Downgrading the compiler to xenial in an otherwise identical yakkety environment fixes this again, so it's not a change in some other component. With some manual dpkg -i --force-depends I confirm it's the gcc-5 binary itself, not any lib*, -base, or -dev.

Revision history for this message
Martin Pitt (pitti) wrote :

gcc -E output is identical between xenial and yakkety, as expected (as neither glibc nor libnih changed).

__nih_abort_msg (nor any __nih symbol) does not appear anywhere in "objdump -x", but there are some differences in the objdump output other than addresses, like in the header:

-architecture: i386:x86-64, flags 0x00000112:
-EXEC_P, HAS_SYMS, D_PAGED
+architecture: i386:x86-64, flags 0x00000150:
+HAS_SYMS, DYNAMIC, D_PAGED

Full objdump -x diff attached, but I'm afraid I can't interpret this.

Revision history for this message
Dimitri John Ledkov (xnox) wrote :

If i recall correctly there was something funny with weak symbols / symbol overwriting with __nih_ things and i guess it's the bind now that links the no-op symbol, instead of the real one.

Revision history for this message
Martin Pitt (pitti) wrote :

> i guess it's the bind now that links the no-op symbol, instead of the real one.

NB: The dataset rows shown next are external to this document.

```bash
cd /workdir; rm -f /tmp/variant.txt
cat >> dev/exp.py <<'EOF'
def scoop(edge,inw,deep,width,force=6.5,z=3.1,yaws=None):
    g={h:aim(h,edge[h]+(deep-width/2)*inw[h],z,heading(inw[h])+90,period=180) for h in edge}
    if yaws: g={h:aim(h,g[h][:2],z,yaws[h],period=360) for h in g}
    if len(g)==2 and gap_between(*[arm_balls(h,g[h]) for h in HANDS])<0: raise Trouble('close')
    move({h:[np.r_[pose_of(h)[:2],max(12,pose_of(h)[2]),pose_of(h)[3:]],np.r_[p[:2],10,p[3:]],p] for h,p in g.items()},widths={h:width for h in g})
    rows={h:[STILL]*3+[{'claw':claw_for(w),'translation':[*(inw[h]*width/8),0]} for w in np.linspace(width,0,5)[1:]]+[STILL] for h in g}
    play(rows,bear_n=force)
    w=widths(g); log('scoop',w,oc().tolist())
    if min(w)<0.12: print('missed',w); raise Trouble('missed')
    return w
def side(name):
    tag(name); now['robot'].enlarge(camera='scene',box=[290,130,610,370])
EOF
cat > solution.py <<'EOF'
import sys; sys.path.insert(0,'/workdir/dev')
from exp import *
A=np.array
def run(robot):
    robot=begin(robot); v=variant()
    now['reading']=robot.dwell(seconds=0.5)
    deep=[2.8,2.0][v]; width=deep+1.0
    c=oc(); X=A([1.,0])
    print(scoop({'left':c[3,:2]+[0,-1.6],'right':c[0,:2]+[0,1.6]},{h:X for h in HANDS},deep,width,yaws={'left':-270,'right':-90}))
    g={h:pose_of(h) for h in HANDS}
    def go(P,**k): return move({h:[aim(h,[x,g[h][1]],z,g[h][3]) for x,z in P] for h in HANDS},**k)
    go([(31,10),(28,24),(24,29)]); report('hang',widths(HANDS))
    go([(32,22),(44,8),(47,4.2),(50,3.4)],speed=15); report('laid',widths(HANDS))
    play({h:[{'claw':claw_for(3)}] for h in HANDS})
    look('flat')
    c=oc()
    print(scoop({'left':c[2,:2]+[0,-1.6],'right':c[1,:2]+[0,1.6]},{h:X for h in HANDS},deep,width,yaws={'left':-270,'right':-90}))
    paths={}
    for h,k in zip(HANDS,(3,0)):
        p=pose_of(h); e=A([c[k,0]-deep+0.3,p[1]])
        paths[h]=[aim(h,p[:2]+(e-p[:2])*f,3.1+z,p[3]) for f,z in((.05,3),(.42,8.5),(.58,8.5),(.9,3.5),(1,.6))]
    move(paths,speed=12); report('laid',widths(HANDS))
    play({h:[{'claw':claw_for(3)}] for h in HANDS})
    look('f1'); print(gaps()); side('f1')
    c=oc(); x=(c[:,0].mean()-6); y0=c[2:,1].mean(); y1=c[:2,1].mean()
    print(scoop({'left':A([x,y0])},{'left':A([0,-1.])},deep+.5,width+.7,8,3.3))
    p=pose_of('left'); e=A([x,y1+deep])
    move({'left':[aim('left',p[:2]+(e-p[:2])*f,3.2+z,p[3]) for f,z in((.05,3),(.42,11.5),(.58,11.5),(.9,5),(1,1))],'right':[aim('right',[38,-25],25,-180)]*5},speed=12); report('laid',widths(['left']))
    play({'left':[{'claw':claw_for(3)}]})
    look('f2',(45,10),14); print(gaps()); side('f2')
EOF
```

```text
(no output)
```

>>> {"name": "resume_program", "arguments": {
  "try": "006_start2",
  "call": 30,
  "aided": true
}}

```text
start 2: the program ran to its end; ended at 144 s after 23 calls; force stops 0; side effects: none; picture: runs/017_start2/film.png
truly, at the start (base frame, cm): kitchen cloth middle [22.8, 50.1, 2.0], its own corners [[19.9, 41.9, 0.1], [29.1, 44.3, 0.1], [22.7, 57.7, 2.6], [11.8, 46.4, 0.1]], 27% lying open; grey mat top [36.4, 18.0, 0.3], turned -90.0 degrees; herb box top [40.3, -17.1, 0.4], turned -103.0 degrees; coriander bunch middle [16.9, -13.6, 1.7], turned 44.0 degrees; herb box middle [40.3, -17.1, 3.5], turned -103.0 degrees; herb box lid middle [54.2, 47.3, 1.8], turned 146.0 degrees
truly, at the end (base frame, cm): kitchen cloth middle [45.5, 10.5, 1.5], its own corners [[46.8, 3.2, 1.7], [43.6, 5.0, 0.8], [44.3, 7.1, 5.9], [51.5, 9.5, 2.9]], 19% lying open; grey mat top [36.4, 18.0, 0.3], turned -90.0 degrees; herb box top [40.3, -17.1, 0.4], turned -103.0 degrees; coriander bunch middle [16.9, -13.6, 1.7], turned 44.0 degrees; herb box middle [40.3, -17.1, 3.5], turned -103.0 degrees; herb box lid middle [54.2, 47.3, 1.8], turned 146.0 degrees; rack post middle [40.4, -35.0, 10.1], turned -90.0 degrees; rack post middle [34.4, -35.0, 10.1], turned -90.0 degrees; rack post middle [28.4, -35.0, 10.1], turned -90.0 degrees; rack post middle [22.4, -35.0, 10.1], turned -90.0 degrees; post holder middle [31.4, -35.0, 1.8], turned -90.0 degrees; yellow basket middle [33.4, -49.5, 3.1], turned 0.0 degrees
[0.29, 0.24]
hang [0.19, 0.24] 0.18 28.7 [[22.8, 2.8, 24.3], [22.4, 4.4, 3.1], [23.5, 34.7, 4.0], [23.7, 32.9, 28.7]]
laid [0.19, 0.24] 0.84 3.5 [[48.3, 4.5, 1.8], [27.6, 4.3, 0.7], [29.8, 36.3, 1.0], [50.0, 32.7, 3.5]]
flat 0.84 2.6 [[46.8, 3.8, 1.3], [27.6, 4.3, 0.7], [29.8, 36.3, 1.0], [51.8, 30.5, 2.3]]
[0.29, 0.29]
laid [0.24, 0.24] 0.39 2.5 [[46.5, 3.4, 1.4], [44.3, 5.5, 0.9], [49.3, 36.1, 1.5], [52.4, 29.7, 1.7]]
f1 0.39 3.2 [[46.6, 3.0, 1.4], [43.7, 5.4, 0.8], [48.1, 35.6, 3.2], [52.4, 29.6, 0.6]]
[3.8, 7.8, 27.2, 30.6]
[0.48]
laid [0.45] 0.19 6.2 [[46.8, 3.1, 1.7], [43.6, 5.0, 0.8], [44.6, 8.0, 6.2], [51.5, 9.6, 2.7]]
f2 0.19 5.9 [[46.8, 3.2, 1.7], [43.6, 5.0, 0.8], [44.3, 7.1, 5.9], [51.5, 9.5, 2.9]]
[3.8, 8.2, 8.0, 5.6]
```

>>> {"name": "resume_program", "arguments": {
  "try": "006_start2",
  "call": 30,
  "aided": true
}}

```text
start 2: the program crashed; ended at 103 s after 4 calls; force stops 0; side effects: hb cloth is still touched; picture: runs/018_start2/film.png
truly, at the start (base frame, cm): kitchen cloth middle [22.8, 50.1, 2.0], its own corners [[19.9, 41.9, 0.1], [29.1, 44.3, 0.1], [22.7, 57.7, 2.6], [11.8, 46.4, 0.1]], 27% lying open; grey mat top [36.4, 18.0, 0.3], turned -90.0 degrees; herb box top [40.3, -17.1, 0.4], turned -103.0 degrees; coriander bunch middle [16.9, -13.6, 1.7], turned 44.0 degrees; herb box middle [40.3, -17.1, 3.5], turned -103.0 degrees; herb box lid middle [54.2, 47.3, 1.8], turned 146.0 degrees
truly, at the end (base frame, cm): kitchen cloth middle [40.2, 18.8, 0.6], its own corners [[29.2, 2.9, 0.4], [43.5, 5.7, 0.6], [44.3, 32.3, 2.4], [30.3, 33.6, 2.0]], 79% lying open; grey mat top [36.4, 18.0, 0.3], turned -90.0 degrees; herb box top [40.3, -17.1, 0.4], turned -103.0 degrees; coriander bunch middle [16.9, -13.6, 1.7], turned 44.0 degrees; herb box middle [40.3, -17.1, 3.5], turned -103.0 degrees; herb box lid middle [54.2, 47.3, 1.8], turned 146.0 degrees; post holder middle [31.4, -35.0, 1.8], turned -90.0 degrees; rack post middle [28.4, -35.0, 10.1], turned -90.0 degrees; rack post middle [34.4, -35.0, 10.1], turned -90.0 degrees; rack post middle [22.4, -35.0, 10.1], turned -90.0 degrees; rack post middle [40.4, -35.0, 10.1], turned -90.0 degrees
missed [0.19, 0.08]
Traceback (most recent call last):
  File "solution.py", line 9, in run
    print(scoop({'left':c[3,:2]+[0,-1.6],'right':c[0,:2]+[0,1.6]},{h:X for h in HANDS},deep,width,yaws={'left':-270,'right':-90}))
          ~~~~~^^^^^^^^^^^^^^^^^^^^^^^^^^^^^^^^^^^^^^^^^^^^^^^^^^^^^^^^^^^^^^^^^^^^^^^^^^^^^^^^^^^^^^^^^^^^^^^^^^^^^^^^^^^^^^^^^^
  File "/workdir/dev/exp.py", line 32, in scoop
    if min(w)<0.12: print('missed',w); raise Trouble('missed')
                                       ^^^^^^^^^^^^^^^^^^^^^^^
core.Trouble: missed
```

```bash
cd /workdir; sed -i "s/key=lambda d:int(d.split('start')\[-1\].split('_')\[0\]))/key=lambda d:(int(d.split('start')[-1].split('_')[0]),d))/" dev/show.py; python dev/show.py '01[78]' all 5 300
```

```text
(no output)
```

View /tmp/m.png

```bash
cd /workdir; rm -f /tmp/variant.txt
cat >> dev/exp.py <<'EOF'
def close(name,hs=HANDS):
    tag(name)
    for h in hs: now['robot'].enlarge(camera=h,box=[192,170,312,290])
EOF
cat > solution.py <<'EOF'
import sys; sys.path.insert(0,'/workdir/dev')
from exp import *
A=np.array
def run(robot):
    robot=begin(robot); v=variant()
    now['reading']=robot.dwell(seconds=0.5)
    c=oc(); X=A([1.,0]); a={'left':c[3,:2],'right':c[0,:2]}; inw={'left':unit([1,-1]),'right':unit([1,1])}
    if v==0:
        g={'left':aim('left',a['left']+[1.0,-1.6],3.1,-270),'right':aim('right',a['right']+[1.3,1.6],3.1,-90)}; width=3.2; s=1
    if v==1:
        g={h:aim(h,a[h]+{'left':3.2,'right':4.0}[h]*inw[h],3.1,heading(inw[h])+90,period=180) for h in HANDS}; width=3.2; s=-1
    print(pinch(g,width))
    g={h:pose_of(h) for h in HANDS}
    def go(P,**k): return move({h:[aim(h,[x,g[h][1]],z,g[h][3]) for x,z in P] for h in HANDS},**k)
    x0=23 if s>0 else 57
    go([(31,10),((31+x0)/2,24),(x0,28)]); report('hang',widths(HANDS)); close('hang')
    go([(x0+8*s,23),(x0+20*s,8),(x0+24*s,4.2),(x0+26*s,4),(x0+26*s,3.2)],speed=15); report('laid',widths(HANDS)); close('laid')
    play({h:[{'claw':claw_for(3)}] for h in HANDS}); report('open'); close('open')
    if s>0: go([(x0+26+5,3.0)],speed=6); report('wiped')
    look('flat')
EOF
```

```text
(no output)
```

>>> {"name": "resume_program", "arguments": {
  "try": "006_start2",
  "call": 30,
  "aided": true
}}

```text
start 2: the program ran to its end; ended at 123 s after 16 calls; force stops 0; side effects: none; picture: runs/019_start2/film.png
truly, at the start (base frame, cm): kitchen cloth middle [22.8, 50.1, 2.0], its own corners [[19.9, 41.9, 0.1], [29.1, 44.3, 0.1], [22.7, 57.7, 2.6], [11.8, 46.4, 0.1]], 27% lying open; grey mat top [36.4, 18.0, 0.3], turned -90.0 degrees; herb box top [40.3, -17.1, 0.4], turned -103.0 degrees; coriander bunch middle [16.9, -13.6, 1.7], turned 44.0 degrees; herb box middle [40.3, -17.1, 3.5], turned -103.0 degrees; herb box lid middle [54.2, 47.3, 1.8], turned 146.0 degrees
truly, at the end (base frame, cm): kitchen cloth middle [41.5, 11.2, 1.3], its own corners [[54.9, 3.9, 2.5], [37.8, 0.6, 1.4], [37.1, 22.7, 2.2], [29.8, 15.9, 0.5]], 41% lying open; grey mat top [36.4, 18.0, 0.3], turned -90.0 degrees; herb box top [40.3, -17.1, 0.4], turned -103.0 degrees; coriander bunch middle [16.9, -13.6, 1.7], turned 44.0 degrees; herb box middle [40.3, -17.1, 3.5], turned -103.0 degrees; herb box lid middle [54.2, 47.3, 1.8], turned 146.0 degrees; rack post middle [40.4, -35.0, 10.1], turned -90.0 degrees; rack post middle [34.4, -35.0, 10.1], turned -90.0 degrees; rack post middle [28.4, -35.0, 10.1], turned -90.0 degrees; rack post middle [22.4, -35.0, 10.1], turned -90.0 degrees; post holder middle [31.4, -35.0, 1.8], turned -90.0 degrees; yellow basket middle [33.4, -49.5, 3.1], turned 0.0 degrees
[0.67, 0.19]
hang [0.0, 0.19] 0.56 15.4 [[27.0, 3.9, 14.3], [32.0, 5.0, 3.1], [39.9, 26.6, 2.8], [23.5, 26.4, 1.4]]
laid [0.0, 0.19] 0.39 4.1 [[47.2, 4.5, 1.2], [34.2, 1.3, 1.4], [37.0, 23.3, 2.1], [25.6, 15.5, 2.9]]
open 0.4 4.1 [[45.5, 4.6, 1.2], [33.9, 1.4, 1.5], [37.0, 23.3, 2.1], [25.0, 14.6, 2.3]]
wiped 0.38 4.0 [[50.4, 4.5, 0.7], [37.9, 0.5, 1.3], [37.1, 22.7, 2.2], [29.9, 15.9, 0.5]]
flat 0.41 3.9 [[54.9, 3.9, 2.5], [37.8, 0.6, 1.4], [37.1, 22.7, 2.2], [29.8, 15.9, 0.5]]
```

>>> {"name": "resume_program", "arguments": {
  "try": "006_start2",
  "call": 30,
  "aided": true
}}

But libnih has built with "-z now" for a long time already:

CFLAGS := -Wall -fstack-protector -fPIE $(shell dpkg-buildflags --get CFLAGS)
LDFLAGS := -Wl,--as-needed -Wl,-z,relro -Wl,-z,now -pie $(shell dpkg-buildflags --get LDFLAGS)

I tried to change that to "-z,lazy", but the debs produced by that behave the same. There's also no difference when using -Wl,-z,lazy in the reproducer script's gcc call.

Revision history for this message
Brian Murray (brian-murray) wrote :

There is now a similar issue with getting __glib_assert_msg see bug 1689344.

Revision history for this message
Julian Andres Klode (juliank) wrote :

libnih has been removed from the archive.